08.03.2022
Ashtead growth continues
Ashtead, owner of Sunbelt Rentals in the UK, USA and Canada has published its third quarter results which show ongoing strong growth.
Nine month results
Total revenues for the nine months were $5.88 billion, up 19 percent on the prior year, rental revenues improved at a more rapid rate, growing 21 percent to $5.36 million. Pre-tax profits for the period were $1.28 billion a 38 percent improvement on last year.
Regional nine month results:
UK: revenues £547.1 million +24% - Operating profit £71.6 million + 84%
Canada: revenues c$463 + 30% - Operating profit c$110.4 +73%
USA: revenues $4.76 billion +17% - Operating profit $1.41 billion +28%
Third Quarter
Looking at the third quarter total revenues increased 23 percent to $2 billion, while rental income jumped 25 percent to $1.81 billion. Pre tax profit for the quarter was $393 million up 38 percent on the year.
Capital Expenditures
During the year the company made 19 bolt on acquisitions and invested $311 million in its share buy back programme. Capital expenditure for the nine months was $1.7 billion, 2.5 times last year’s levels of $672 million. The company is forecasting full year expenditure of around $2.5 billion. Next year it expects this to rise to $3.2 to $3.4 billion.
Net debt at the end of the period was $6.9 billion, up 17 percent on last year, but with a large portion refinanced at better rates and for longer secured terms.
Chief executive Brendan Horgan said: "The Group continues to perform strongly across its geographies with rental revenue up 21% in the nine months over the Covid affected prior year and 17% when compared with 2019/20, both at constant currency.
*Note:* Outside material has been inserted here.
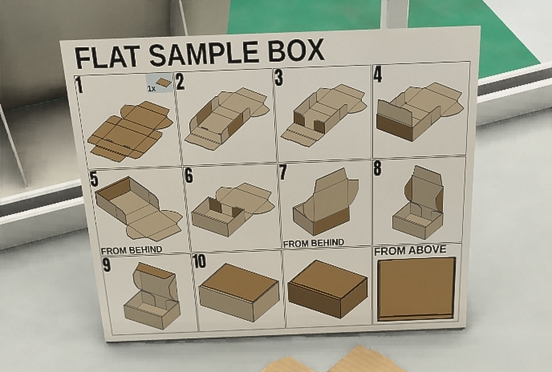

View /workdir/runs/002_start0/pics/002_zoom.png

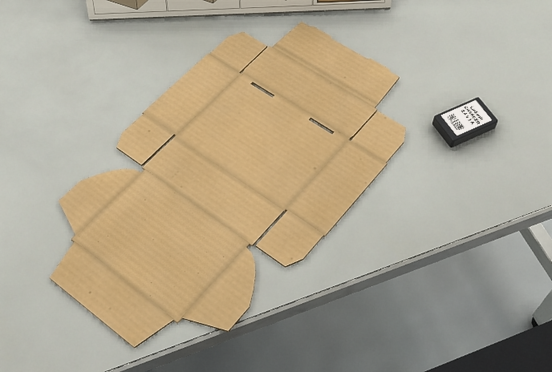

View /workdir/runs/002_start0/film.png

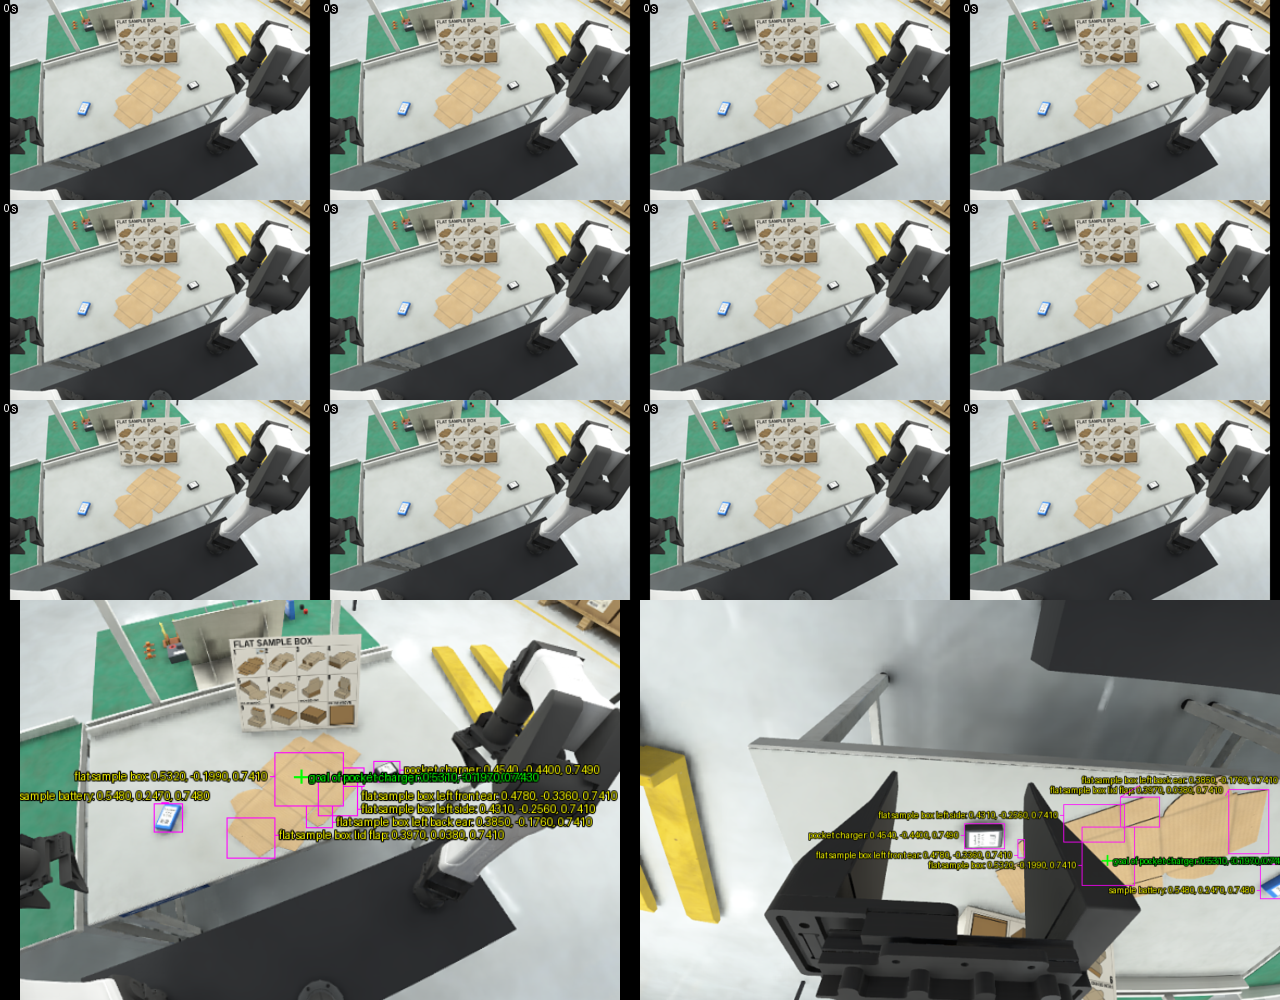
This market outperformance across the business is only possible through the dedication of our team members who deliver for all our stakeholders every day, while ensuring our leading value of safety remains at the forefront of all we do.”
“Sunbelt 3.0 is embedded in the business, and we are making good progress across all actionable components. In the nine months, we invested $1.7bn in capital across existing locations and greenfields and $938m on 19 bolt-on acquisitions, adding a combined total of 81 locations in North America. This significant investment takes advantage of the ongoing structural growth opportunity that we continue to see in the business as we seek to deliver on our strategic priorities to grow general tool and amplify specialty, all achieved while remaining at the lower end of our target leverage range.”
“We expect capital expenditure for the full year to be slightly ahead of our previous guidance at c.$2.5bn. Looking forward to 2022/23, our initial plans are for gross capital expenditure of $3.2 to 3.4bn, as we look to take advantage of strong market conditions, particularly in the US. This should enable low to mid-teens rental revenue growth in the US.”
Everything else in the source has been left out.